The carbon black included in the composition according to an embodiment of the present invention is not particularly limited as long as the carbon black has an iodine adsorption number from 65 to 150 mg/g.
The iodine adsorption number of the carbon black is preferably 100 mg/g or greater from the perspective of achieving a better effect of the present invention.
The grade of the carbon black is preferably ISAF grade or HAF grade, or more preferably ISAF grade from the perspective of achieving a better effect of the present invention.
Note that, in the present specification, the iodine adsorption number of the carbon black is measured in accordance with Japanese Industrial Standards (JIS) K 6217-1:2008.
The nitrogen adsorption specific surface area (N2SA) of the carbon black is not particularly limited but is preferably from 50 to 150 m2/g, or particularly preferably 100 m2/g or greater from the perspective of achieving a better effect of the present invention.
Note that, in the present specification, the nitrogen adsorption specific surface area (N2SA) of the carbon black is a value of the amount of nitrogen adsorbed to the surface of the carbon black, measured in accordance with JIS K6217-2:2001 (Part 2: Determination of specific surface area—Nitrogen adsorption methods—Single-point procedures).
The dibutyl phthalate (DBP) oil absorption number of the carbon black is not particularly limited but is preferably from 70 to 120 mL/g, or particularly preferably 110 mL/g or greater from the perspective of achieving a better effect of the present invention.

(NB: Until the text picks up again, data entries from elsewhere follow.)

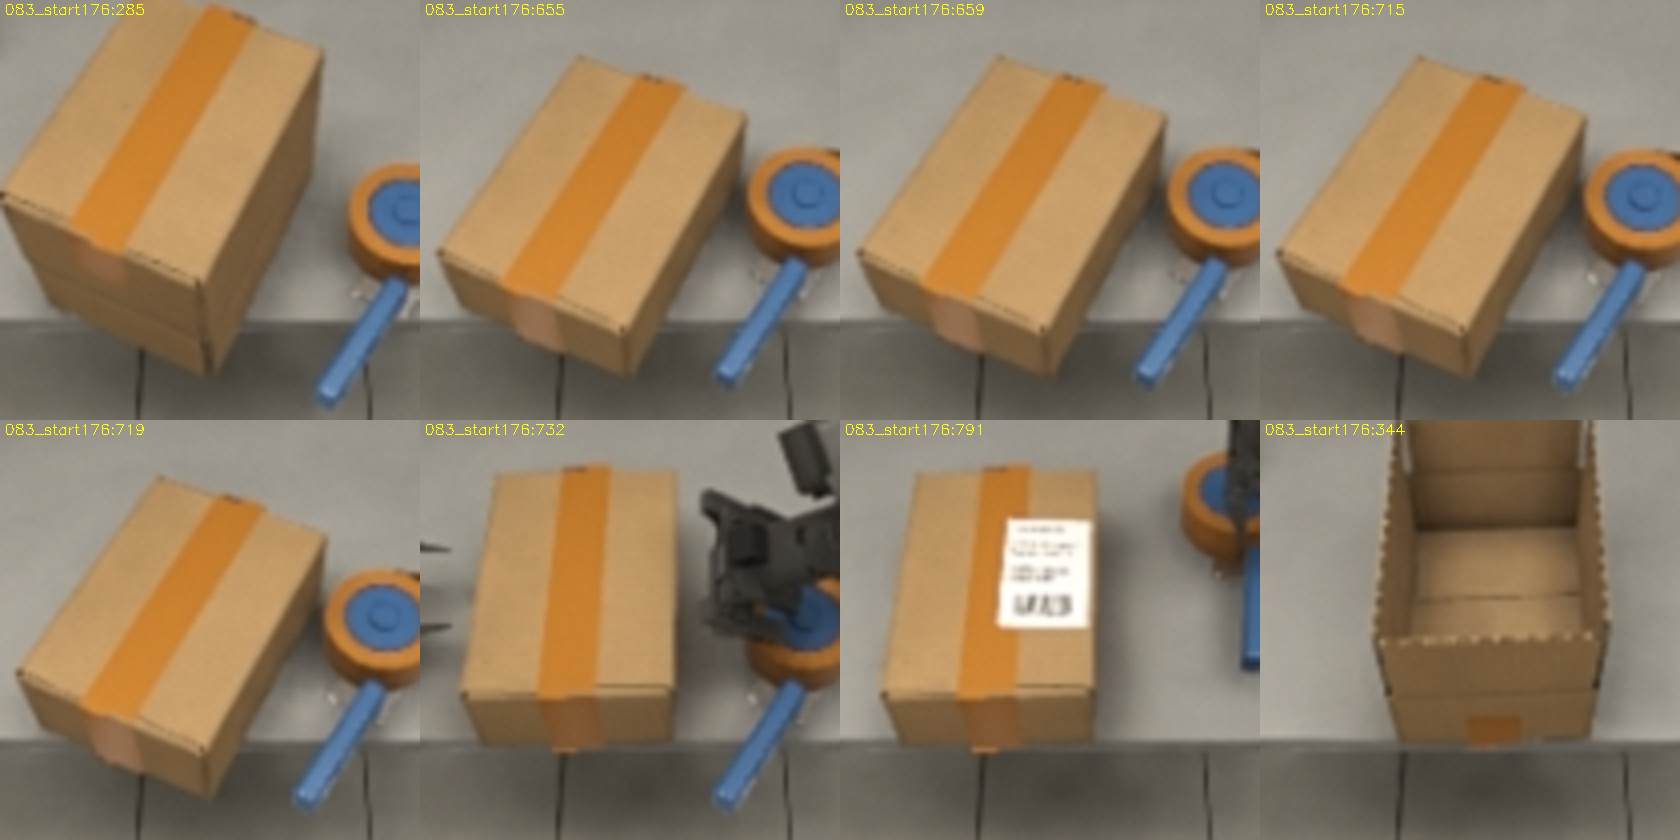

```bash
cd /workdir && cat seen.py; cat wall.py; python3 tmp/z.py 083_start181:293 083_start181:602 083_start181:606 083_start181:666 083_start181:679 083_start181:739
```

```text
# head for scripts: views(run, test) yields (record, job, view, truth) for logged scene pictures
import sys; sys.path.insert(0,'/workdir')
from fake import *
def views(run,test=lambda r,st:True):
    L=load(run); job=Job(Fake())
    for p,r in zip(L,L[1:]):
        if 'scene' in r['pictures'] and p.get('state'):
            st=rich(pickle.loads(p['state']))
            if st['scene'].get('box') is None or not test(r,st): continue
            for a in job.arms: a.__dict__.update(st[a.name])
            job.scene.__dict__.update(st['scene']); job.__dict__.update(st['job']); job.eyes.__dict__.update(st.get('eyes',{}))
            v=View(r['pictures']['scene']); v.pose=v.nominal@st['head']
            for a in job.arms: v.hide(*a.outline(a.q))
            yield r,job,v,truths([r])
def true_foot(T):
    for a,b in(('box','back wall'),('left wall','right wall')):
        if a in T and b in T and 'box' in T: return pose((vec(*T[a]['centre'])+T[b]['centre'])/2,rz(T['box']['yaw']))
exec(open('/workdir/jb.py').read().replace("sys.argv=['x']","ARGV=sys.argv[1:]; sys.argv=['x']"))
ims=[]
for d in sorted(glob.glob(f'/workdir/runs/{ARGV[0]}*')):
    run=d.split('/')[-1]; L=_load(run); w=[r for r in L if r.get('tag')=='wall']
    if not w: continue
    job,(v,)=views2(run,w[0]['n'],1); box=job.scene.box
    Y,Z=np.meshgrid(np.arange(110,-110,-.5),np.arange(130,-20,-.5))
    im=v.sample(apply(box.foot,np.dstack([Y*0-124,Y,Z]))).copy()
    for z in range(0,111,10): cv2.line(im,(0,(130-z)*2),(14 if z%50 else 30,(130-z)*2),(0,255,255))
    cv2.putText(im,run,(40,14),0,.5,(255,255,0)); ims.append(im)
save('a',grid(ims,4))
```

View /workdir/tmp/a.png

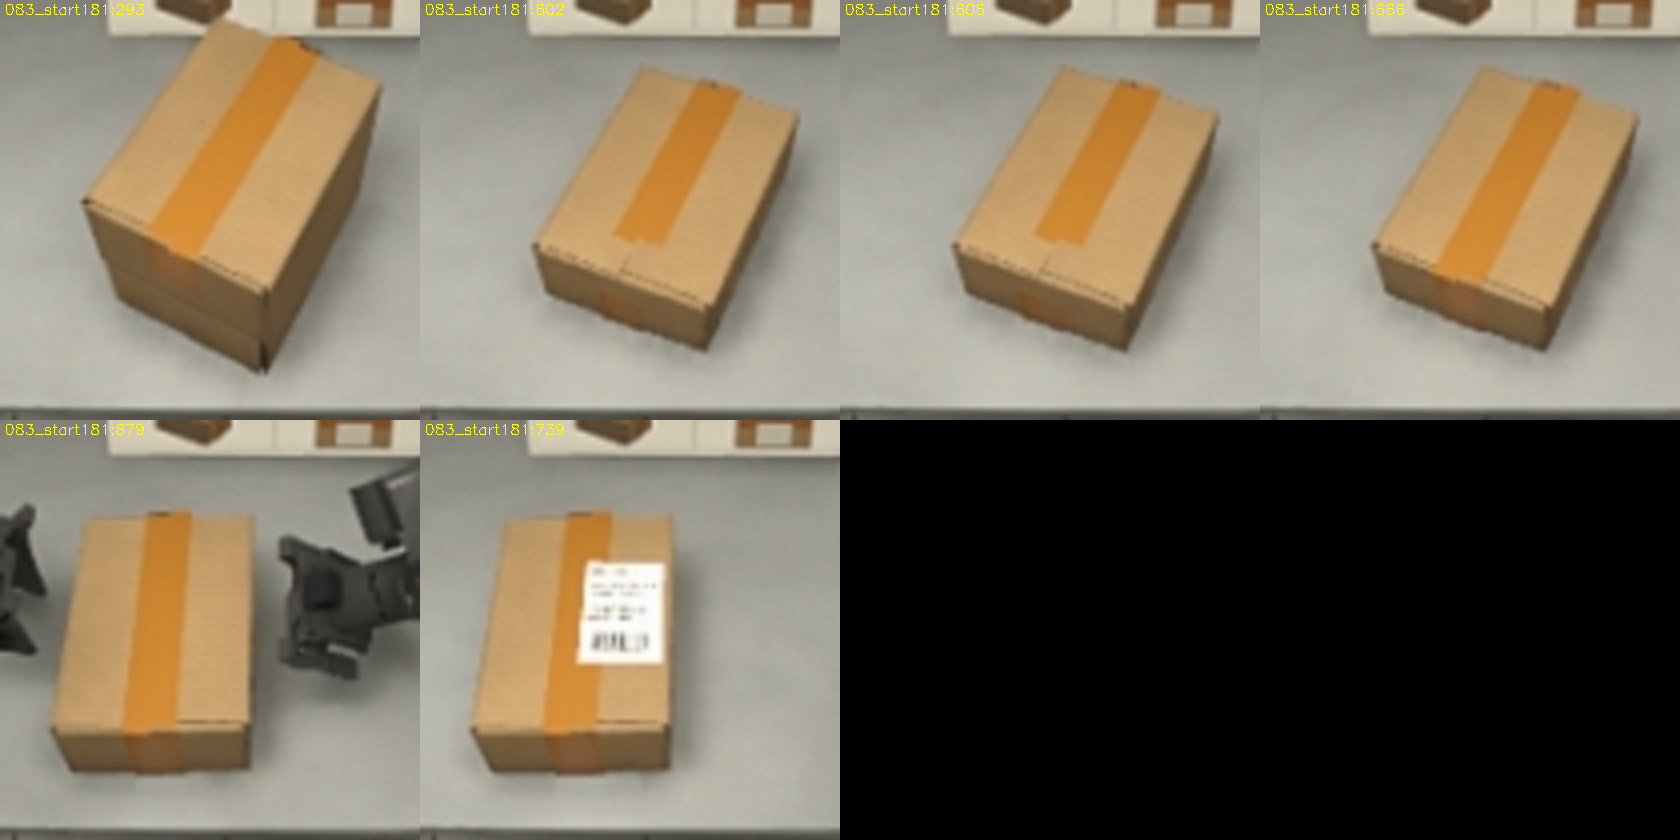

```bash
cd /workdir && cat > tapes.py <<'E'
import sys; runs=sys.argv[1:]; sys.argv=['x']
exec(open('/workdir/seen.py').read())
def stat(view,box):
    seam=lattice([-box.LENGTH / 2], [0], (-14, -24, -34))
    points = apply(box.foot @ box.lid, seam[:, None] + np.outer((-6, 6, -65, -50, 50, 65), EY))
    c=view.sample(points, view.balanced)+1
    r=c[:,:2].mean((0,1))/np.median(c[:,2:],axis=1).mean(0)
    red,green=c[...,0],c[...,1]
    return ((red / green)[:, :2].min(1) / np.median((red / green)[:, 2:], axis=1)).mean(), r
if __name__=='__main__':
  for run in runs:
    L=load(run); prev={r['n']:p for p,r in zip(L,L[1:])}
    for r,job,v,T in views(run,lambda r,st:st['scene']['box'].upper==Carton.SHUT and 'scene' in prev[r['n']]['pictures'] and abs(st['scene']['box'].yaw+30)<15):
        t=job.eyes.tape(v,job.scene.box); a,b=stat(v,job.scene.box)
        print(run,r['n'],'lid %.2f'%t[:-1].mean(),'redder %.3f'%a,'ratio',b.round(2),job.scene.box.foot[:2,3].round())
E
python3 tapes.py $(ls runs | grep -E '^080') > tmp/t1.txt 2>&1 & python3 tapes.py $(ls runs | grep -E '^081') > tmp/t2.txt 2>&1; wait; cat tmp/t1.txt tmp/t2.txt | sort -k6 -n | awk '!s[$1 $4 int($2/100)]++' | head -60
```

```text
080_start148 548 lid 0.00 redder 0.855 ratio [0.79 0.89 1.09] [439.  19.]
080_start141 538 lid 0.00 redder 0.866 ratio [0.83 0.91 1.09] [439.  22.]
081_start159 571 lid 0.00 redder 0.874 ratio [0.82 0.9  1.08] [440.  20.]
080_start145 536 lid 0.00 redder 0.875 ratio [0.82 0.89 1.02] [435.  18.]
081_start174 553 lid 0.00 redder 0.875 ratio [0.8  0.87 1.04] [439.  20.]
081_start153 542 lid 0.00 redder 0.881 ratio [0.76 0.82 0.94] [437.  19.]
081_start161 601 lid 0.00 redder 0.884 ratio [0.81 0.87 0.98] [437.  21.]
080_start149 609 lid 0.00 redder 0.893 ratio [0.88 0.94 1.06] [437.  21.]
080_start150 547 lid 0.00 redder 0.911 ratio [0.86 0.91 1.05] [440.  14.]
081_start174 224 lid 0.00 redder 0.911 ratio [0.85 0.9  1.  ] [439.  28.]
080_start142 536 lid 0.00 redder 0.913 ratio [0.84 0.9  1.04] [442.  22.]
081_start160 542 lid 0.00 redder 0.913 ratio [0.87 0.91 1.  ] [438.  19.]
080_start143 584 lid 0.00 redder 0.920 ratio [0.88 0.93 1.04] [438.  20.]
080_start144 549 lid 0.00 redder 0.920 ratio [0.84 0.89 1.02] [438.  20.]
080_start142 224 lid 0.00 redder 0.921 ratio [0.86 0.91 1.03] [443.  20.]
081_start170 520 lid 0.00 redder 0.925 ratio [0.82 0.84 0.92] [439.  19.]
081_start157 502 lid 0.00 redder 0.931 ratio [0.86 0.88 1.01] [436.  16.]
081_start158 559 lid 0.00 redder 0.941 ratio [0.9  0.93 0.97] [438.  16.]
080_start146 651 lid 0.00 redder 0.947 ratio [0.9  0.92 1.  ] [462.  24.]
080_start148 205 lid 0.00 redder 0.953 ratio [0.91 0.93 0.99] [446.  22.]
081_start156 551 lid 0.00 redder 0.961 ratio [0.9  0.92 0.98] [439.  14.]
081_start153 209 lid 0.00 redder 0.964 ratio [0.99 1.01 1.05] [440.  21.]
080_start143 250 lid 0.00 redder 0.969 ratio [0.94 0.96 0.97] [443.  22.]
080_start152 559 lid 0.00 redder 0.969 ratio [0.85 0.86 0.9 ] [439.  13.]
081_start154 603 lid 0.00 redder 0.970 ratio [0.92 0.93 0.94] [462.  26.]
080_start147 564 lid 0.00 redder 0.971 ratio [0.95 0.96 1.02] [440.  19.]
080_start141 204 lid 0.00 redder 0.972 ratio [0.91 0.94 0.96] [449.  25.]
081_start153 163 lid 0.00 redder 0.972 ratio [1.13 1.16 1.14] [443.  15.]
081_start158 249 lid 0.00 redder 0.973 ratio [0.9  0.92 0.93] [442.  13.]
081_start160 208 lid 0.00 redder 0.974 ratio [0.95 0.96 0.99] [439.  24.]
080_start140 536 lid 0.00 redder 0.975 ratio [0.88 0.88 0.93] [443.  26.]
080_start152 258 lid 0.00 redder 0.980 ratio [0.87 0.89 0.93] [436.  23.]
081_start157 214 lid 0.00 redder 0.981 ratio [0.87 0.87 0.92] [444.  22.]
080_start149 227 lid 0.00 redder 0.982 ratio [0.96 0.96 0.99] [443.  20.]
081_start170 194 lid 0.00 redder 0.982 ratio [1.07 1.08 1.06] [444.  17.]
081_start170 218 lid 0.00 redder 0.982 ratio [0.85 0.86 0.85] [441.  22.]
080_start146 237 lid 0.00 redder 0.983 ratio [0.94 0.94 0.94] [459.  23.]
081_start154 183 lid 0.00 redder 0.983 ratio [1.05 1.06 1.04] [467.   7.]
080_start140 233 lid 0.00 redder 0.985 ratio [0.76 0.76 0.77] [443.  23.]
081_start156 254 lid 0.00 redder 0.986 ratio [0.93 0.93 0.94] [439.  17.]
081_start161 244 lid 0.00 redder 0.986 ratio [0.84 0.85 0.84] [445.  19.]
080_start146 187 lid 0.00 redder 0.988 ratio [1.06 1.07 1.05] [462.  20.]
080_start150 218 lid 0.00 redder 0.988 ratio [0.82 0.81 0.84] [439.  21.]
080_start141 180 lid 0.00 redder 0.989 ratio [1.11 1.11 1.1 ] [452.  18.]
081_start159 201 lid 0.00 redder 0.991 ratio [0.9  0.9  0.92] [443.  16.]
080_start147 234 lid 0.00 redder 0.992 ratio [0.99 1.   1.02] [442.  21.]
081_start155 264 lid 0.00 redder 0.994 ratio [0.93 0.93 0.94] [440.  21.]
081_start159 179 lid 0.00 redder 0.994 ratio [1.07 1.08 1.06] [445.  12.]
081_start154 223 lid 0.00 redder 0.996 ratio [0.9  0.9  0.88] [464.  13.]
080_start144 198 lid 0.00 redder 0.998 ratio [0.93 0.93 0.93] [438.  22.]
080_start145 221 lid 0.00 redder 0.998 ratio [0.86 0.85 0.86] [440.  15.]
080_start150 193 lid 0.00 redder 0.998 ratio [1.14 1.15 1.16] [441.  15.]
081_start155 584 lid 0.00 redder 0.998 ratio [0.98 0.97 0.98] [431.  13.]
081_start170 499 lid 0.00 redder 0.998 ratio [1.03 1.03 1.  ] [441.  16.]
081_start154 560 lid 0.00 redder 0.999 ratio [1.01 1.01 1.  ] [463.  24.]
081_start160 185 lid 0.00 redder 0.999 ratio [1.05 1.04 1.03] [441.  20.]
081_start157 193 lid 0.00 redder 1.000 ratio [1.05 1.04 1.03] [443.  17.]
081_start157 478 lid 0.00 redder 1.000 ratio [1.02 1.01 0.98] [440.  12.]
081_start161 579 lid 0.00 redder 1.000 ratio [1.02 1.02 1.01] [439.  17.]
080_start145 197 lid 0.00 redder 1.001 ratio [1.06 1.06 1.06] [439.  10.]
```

Here, “DBP oil absorption number” refers to a measure of the capability of the carbon black to absorb liquid (DBP). Larger values tend to give the carbon black a larger structure.
Note that, in an embodiment of the present invention, the DBP oil absorption number is measured in accordance with JIS K6217-4:2008 (Carbon black for rubber industry Fundamental characteristics Part 4: Determination of oil absorption number (OAN) and oil absorption number of compressed sample (CORN)).
In the composition according to an embodiment of the present invention, the content of the carbon black is 20 parts by mass or greater and less than 50 parts by mass, per 100 parts by mass of the butyl rubber. In particular, the content is preferably 30 parts by mass or less from the perspective of achieving a better effect of the present invention.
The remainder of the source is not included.